日本では、第二次世界大戦後、カメラのライカを扱っていたシュミット商会社長井上鐘(あつむ)が高級ドイツワイン輸入を始めた。その遺志を受け継いだ古賀守等の尽力により、1985年のジエチレングリコール混入事件頃まで、ドイツワインは国別輸入量トップの地位にあった。世界の耕作面積で1~2パーセント、生産量で3~4パーセントのドイツワインがトップになった理由としては、ドイツに対するイメージ、生産国供給余力の問題、日本人の嗜好等様々な理由が考えられるが、繊細さ、品質の一定さ、判り易さが評価されたことは言うまでもないであろう。
[編集] ドイツワインの公的分類
- プレディカーツヴァイン (Prädikatswein) - 2007年7月までの旧称は「クヴァリテーツヴァイン・ミット・プレディカート」 (Qualitätswein mit Prädikat、QmP)。ドイツ・ワインの公的分類は他の国と比べるとやや特殊であり、この「肩書き付き上質ワイン」は分類の最高位にあたる。以下の6つの「肩書き」(Prädikat)があるが、「アイスヴァイン」を除いて、原料葡萄果汁の糖度によって分けられる。
- カビネット (Kabinett) - QmPの中では最も糖度の低い葡萄から作られる。

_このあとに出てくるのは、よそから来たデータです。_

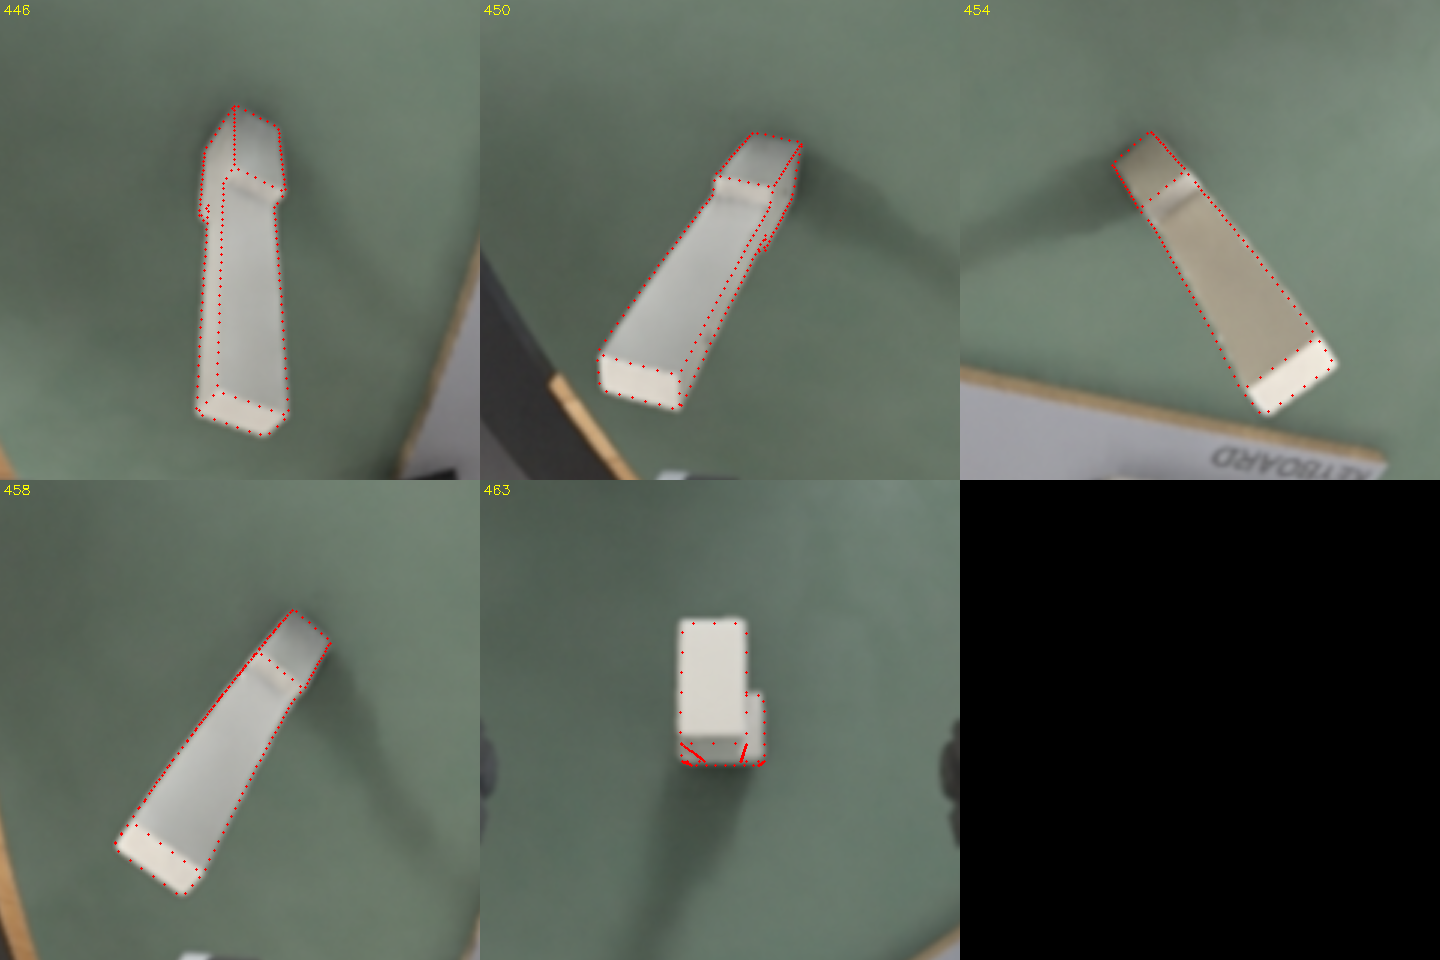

- シュペトレーゼ (Spätlese) - これは「遅摘み」の意味で、カビネットよりも一段、原料果汁の糖度が高い。
- アウスレーゼ (Auslese) - シュペトレーゼよりも、さらに一段、糖度の高い原料で造られる。
- ベーレンアウスレーゼ (Beerenauslese、BA) - 稀に貴腐ワインとなる。甘口なものが多いが、流通量はそれほど多くはない。
- トロッケンベーレンアウスレーゼ (Trockenbeerenauslese、TBA) - 名称は「乾いた果粒を選り摘んだ」という意味であり、暗に「貴腐化」を指しているが、必ずしも貴腐ワインではない。たいていの葡萄品種は貴腐の影響なくしてこの域の糖度に達することはできないと言われているが、ごく限られた品種、例えばオルテガなどでは、比較的容易に満たすことができる。
- アイスヴァイン (Eiswein) - 樹になったまま、自然に凍結した状態の果実から造られる。
- クヴァリテーツヴァイン・ベシュティムター・アンバウゲビート (Qualitätswein bestimmter Anbaugebiet、QbA) - 単に「クヴァリテーツヴァイン」(Qualitätswein)と呼ばれる。QmPでは認められない補糖を行うことができる。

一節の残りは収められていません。